Connecting the AI Inference Server to Ansible Lightspeed intelligent assistant

Instead of making requests directly to the API, let’s configure Ansible Lightspeed intelligent assistant to connect to the self-hosted inference server. This enables all prompts and completions in the Ansible Automation Platform UI to be powered by the model you’re serving.

First, ensure that the inference server endpoint is reachable from the Ansible Automation Platform cluster or node. In our case, since the inference server was running on an AWS instance, we configured security group rules to allow inbound TCP traffic on port 8000.

NOTE: Detailed instructions for configuring Ansible Lightspeed intelligent assistant on OpenShift, including creating the chatbot secret and updating the AAP CR, are available in the Ansible Automation Platform documentation for Ansible Lightspeed intelligent assistant.

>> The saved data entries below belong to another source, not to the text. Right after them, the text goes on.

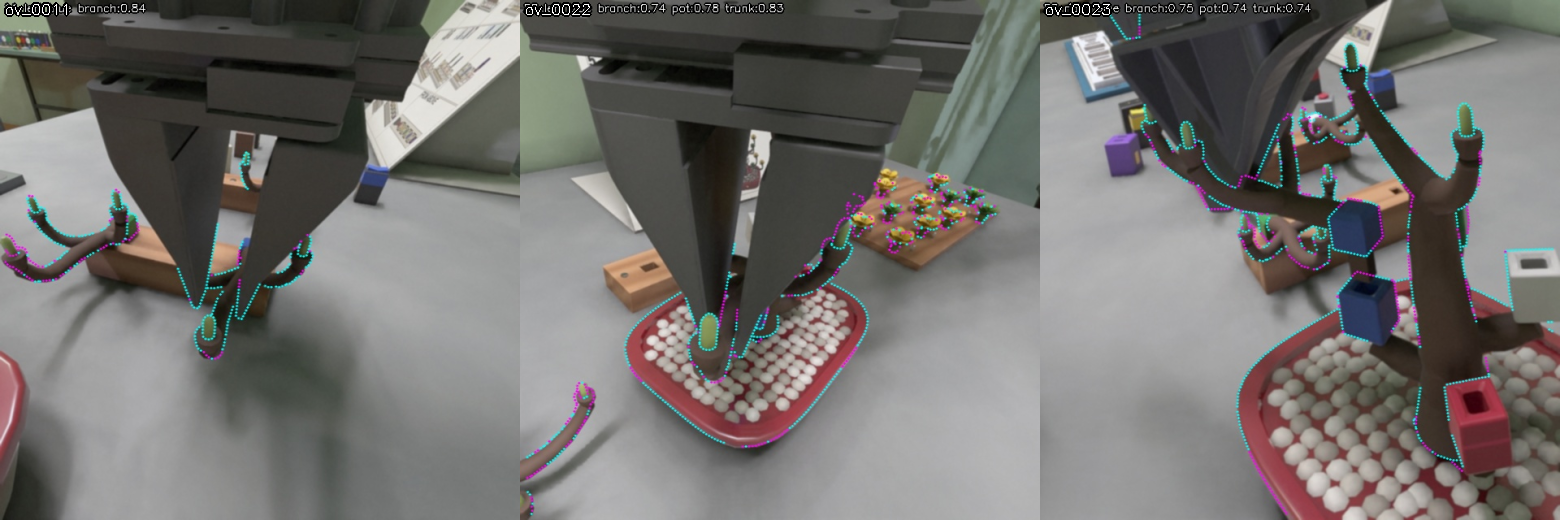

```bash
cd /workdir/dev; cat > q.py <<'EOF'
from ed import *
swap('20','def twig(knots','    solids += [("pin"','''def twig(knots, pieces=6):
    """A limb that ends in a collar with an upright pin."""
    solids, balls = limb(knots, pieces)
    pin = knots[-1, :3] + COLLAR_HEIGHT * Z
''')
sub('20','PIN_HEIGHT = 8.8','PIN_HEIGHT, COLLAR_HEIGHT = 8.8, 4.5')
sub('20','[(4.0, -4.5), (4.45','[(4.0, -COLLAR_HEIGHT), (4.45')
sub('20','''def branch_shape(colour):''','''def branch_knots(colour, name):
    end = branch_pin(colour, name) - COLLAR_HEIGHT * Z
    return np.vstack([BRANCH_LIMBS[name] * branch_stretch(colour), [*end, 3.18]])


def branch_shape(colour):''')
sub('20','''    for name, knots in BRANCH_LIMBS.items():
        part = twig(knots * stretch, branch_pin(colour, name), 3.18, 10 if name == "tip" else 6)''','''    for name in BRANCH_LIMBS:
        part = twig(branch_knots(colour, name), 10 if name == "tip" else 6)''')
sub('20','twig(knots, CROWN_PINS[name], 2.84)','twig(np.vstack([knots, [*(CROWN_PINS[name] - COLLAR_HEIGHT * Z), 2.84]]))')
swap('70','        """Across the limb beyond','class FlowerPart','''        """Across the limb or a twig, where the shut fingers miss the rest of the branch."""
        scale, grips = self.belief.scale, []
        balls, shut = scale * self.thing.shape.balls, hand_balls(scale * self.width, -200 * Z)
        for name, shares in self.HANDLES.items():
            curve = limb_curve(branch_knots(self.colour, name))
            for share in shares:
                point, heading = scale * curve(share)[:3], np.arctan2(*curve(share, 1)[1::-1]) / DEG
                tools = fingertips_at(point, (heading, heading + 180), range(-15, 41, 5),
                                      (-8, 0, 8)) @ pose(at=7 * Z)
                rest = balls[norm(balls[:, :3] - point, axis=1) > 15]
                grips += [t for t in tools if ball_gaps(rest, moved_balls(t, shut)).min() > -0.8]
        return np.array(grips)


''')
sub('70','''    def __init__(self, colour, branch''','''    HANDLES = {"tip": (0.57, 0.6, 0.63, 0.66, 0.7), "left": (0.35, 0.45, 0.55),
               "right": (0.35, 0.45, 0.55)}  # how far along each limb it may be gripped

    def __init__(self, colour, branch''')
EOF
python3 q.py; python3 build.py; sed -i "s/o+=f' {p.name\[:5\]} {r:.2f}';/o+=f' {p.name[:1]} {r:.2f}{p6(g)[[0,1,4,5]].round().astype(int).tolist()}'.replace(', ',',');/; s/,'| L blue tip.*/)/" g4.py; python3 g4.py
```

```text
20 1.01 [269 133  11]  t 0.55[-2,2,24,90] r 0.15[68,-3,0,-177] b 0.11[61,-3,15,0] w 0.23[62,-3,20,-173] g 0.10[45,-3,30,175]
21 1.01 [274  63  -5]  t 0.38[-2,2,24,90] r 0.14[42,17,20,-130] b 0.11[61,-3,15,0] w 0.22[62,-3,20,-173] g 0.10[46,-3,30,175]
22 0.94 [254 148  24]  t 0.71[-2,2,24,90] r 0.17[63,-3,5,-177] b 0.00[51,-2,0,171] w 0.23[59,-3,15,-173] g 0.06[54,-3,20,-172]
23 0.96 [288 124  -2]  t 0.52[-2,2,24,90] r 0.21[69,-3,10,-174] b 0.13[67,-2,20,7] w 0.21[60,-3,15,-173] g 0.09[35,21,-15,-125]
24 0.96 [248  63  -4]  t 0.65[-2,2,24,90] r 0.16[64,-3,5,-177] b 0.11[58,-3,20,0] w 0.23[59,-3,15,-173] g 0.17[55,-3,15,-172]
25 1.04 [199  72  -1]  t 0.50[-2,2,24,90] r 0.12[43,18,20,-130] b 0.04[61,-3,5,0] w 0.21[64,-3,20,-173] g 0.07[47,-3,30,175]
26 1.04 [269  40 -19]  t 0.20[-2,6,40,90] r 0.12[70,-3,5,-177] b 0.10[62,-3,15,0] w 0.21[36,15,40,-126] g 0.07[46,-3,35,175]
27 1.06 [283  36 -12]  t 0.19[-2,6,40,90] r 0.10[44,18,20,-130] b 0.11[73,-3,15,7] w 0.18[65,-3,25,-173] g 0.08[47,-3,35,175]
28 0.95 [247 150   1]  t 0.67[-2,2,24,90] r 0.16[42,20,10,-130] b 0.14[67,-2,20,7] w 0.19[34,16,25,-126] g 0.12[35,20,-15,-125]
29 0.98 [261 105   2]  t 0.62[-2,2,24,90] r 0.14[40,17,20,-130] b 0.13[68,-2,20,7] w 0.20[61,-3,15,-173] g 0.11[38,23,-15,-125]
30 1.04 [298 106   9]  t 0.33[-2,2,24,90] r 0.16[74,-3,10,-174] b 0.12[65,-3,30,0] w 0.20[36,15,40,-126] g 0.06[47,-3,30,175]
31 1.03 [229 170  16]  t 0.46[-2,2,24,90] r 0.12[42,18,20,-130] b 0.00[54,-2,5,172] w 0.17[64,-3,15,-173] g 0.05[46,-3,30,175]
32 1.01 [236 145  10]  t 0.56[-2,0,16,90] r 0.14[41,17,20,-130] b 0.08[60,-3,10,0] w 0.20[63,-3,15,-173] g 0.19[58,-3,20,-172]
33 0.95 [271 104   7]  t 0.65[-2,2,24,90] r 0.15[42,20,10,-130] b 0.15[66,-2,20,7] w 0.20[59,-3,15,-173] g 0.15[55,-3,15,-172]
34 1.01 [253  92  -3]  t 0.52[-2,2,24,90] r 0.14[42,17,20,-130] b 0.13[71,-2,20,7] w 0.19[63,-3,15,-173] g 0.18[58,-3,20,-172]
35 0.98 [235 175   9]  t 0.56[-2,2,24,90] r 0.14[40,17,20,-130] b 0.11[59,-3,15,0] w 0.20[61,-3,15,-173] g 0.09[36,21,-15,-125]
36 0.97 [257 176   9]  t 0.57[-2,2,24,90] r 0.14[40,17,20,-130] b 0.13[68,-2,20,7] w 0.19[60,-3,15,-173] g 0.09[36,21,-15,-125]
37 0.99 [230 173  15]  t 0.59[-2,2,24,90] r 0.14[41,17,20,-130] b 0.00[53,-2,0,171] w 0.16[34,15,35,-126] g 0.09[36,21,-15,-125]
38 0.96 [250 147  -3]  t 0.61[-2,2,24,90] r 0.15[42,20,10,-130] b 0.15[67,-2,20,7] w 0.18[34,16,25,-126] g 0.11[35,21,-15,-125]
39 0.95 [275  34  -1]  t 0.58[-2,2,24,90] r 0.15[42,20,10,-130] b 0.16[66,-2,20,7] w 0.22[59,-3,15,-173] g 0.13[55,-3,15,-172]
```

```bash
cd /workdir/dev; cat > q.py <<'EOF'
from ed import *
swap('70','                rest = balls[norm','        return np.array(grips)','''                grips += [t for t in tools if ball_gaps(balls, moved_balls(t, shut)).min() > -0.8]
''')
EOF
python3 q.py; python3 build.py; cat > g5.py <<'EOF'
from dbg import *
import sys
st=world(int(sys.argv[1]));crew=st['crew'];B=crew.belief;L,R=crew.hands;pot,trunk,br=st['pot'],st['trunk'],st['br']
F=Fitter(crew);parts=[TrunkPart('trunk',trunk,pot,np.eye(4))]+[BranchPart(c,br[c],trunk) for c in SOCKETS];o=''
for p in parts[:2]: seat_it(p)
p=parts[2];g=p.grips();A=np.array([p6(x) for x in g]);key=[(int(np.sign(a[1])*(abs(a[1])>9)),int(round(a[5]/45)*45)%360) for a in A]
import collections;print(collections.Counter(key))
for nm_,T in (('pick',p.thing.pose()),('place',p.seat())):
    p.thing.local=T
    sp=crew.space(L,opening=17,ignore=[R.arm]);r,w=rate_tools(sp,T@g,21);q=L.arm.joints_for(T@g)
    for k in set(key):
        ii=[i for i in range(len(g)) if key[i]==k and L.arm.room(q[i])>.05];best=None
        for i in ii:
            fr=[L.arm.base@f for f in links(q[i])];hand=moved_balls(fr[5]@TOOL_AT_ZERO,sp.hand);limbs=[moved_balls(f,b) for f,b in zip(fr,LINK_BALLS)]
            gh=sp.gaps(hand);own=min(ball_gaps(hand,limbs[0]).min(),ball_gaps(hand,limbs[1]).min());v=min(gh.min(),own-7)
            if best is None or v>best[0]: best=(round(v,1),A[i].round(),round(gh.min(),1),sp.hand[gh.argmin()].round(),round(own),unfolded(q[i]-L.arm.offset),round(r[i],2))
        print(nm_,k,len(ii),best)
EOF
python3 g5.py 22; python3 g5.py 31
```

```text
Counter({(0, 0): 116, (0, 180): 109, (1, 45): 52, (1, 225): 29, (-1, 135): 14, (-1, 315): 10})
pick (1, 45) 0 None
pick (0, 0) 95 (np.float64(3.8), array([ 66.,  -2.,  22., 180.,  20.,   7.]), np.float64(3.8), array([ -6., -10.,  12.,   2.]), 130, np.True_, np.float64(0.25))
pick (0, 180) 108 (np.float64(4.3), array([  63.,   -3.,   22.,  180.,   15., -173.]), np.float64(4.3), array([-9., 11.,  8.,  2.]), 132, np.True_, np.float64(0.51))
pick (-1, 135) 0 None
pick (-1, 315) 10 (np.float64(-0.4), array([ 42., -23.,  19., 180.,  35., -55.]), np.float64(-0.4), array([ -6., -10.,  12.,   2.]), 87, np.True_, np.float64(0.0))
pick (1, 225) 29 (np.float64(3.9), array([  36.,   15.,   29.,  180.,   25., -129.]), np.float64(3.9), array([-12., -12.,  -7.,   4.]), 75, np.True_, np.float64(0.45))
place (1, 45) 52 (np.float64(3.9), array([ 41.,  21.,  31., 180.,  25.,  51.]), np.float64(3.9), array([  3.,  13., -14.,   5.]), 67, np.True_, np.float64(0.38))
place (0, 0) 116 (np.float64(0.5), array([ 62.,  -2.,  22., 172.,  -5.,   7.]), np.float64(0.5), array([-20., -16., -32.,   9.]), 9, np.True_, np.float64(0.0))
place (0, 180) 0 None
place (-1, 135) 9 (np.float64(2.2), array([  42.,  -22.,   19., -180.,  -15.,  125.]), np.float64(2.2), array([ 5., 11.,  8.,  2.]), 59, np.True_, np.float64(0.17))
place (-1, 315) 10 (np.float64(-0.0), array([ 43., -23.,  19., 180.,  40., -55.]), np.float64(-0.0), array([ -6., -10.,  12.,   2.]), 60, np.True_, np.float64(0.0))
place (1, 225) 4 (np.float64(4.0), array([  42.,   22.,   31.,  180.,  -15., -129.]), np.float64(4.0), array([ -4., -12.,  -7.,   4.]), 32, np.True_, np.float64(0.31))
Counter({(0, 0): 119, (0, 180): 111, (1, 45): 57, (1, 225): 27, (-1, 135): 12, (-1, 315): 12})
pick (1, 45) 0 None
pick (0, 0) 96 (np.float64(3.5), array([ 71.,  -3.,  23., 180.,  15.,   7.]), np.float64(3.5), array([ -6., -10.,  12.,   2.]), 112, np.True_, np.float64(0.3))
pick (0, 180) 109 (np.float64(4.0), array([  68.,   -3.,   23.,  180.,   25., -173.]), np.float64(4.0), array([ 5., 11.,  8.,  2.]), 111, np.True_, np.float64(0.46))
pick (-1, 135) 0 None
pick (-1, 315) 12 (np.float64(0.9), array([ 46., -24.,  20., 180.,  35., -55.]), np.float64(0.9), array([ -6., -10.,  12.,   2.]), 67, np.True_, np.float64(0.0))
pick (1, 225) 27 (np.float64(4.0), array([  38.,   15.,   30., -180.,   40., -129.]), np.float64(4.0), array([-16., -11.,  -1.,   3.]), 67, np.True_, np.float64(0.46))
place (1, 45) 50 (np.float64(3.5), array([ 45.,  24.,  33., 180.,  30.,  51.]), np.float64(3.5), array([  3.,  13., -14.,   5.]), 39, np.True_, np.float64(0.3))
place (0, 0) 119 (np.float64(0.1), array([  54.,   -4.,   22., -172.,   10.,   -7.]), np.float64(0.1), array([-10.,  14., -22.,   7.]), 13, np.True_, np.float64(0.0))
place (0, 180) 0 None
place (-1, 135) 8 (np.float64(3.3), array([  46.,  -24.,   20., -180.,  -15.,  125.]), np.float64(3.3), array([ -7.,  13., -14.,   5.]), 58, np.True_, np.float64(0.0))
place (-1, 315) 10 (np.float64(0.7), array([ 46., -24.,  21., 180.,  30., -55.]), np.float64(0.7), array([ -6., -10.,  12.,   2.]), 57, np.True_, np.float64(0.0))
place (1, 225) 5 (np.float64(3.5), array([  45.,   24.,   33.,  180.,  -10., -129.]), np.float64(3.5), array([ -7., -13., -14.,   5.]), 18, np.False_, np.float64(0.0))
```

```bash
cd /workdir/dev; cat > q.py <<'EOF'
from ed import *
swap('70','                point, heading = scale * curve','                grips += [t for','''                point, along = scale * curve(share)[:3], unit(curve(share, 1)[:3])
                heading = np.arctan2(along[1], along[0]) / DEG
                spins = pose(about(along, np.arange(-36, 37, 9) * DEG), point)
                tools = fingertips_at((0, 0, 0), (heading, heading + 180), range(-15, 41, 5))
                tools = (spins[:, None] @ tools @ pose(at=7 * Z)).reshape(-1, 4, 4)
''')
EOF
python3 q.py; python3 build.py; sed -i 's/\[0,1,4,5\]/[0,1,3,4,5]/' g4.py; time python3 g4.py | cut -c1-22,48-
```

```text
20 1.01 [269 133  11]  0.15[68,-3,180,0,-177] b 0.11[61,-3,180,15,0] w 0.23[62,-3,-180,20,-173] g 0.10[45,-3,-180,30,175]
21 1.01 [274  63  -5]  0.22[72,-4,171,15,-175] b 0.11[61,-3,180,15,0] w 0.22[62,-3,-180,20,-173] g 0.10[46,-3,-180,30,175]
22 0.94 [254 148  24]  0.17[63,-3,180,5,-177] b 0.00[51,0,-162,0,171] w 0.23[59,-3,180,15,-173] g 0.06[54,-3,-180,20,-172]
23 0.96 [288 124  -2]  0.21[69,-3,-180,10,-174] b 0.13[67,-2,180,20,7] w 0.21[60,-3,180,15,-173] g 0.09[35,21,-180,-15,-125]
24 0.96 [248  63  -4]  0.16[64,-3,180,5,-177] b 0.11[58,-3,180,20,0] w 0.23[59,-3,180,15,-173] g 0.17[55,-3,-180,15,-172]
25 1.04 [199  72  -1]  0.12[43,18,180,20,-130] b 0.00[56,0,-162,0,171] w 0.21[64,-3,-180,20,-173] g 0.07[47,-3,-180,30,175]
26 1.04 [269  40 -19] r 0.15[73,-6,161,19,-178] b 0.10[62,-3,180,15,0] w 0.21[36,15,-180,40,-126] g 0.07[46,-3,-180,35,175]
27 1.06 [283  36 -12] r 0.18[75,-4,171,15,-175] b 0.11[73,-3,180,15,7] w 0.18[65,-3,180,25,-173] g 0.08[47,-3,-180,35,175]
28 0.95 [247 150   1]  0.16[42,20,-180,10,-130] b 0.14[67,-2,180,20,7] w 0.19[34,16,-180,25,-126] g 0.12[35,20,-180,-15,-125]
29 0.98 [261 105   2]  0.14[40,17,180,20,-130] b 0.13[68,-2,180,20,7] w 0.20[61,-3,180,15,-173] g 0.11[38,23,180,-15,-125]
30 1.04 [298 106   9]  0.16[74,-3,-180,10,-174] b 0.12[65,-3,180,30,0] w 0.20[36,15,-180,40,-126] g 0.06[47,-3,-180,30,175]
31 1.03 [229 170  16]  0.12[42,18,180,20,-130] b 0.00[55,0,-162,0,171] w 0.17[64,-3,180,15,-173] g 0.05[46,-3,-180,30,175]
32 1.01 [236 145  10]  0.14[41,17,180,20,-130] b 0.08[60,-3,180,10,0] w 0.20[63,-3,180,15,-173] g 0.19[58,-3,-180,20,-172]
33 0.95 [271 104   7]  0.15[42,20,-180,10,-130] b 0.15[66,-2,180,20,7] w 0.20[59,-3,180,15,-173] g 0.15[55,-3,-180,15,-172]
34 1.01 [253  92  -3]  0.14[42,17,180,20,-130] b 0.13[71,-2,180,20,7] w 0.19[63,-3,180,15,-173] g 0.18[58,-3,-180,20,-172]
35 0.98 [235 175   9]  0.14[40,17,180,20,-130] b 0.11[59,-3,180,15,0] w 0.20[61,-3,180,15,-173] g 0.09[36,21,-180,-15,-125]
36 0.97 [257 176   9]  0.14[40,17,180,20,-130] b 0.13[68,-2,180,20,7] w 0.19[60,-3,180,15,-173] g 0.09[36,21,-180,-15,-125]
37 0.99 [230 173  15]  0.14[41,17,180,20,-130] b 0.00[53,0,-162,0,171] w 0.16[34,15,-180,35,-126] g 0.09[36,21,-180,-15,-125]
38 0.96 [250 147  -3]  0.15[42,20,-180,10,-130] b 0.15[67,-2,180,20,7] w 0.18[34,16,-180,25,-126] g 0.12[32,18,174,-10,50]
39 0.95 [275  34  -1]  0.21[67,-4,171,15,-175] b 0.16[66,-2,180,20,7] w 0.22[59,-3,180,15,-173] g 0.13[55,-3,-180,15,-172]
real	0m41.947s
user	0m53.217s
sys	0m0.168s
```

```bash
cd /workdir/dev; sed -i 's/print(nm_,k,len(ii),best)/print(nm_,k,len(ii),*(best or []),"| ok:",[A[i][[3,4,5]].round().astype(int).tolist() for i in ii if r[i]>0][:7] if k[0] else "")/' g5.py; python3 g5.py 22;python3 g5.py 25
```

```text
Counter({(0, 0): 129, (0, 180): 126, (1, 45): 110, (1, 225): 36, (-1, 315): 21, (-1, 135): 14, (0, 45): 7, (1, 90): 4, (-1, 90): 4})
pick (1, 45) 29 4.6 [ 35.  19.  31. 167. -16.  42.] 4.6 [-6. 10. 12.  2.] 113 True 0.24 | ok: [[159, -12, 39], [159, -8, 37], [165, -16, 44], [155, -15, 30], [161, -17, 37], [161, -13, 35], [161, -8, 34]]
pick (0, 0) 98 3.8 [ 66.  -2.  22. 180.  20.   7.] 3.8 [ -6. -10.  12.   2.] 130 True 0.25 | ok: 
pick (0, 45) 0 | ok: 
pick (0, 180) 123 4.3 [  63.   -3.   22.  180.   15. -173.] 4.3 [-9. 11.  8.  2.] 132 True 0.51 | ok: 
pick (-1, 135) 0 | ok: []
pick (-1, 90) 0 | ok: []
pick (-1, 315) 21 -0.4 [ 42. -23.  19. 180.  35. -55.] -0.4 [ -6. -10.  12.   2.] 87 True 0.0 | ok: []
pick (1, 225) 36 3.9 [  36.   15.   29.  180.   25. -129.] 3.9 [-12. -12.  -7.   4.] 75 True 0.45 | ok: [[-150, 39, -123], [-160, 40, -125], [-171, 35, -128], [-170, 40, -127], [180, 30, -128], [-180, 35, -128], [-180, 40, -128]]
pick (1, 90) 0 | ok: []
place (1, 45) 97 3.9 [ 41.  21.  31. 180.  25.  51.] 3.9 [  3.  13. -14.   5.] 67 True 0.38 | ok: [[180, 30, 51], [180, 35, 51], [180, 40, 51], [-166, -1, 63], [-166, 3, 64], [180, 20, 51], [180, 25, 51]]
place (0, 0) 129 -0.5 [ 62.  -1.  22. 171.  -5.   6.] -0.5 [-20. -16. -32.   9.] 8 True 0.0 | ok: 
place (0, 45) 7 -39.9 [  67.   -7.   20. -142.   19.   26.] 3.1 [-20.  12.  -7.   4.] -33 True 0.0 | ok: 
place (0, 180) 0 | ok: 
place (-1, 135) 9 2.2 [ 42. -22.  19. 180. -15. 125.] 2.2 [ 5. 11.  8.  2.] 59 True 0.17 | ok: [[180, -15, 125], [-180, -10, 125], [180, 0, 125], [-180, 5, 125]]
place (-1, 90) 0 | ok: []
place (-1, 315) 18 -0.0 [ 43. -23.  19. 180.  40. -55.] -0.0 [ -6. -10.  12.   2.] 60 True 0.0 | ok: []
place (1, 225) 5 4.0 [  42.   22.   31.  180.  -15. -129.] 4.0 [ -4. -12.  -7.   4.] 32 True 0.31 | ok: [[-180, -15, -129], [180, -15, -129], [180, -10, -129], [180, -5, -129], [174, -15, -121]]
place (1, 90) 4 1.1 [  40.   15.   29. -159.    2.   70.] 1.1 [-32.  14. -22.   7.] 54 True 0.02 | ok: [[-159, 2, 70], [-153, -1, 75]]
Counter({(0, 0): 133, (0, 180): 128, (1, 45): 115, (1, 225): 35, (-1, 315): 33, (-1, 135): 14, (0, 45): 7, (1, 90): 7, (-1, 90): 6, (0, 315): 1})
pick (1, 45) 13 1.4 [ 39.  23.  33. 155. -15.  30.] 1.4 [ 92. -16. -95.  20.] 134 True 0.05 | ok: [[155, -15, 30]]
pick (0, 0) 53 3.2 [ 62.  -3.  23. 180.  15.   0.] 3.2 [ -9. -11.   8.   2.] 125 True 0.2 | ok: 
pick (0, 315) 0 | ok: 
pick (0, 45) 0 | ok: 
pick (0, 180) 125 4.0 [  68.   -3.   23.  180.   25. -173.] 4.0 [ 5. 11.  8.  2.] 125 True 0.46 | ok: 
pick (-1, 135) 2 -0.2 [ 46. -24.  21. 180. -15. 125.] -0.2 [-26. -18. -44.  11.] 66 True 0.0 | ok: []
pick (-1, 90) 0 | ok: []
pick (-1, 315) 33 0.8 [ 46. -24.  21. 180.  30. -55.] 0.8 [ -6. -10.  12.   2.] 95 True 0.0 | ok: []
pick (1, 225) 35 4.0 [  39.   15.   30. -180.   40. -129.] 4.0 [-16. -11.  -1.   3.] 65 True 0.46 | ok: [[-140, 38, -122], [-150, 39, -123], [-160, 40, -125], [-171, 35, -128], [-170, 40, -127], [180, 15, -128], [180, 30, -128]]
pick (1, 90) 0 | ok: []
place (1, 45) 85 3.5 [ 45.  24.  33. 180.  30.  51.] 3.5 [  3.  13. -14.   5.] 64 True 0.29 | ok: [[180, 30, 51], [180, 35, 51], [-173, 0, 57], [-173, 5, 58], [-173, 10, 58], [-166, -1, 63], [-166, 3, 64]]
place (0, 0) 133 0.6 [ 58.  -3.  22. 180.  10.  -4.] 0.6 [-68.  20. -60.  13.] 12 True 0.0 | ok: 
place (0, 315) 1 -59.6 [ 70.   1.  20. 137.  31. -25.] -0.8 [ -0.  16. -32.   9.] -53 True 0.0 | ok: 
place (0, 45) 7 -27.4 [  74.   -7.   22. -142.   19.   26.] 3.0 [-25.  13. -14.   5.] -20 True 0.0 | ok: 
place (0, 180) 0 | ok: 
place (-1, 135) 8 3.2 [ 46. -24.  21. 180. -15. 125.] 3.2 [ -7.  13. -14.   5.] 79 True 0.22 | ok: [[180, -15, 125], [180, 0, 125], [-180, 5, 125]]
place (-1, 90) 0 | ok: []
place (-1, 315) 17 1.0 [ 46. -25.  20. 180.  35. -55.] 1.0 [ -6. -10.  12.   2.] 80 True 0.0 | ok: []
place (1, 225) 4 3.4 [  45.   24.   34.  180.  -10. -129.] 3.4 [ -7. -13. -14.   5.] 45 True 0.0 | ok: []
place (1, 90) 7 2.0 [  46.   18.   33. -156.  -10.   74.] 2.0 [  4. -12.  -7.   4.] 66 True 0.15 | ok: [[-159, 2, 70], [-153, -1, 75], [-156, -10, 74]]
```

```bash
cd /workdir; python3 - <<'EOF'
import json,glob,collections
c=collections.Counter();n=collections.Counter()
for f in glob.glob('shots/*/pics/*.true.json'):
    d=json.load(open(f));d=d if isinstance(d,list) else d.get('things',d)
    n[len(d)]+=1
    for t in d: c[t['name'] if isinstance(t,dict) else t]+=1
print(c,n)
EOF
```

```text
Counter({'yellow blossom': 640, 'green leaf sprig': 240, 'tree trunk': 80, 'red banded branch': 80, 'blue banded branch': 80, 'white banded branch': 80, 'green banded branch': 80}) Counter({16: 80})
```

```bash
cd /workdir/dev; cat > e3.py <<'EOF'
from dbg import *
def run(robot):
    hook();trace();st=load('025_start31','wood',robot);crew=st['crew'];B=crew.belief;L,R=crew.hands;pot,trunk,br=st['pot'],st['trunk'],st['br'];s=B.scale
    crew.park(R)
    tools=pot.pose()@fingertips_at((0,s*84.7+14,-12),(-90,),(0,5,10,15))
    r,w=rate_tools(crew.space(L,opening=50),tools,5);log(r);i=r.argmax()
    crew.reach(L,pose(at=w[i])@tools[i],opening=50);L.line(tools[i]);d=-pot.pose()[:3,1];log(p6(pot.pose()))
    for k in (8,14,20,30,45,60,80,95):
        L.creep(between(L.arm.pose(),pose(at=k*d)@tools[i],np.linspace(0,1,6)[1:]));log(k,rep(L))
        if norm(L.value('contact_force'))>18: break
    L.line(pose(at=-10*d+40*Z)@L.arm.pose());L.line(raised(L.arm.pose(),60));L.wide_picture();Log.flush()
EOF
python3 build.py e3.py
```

Now it’s time to start working from our Ansible Automation Platform(AAP) deployment on OpenShift. Start by creating a key/value secret in the same namespace as your AAP custom resource (the namespace where the operator installed AAP). The secret must include the chatbot_model, chatbot_url, and chatbot_token.

apiVersion: v1
kind: Secret
metadata:
  name: chatbot-configuration-secret
  namespace: <aap-namespace>   # e.g., aap
type: Opaque
stringData:
  chatbot_model: RedHatAI/granite-3.3-8b-instruct
  chatbot_url: http://<inference_server_host_ip>:8000/v1
  chatbot_token: <your_api_key>

Now edit the AAP custom resource (Operator → Installed Operators → Ansible Automation Platform → Locate and select the Ansible Automation Platform custom resource → YAML) and set:

spec:
  lightspeed:
    disabled: false
    chatbot_config_secret_name: chatbot-configuration-secret

Save the CR. The operator will reconcile and deploy/update the Ansible Lightspeed service.

The Ansible Lightspeed intelligent assistant should now be ready for prompting in Ansible Automation Platform UI.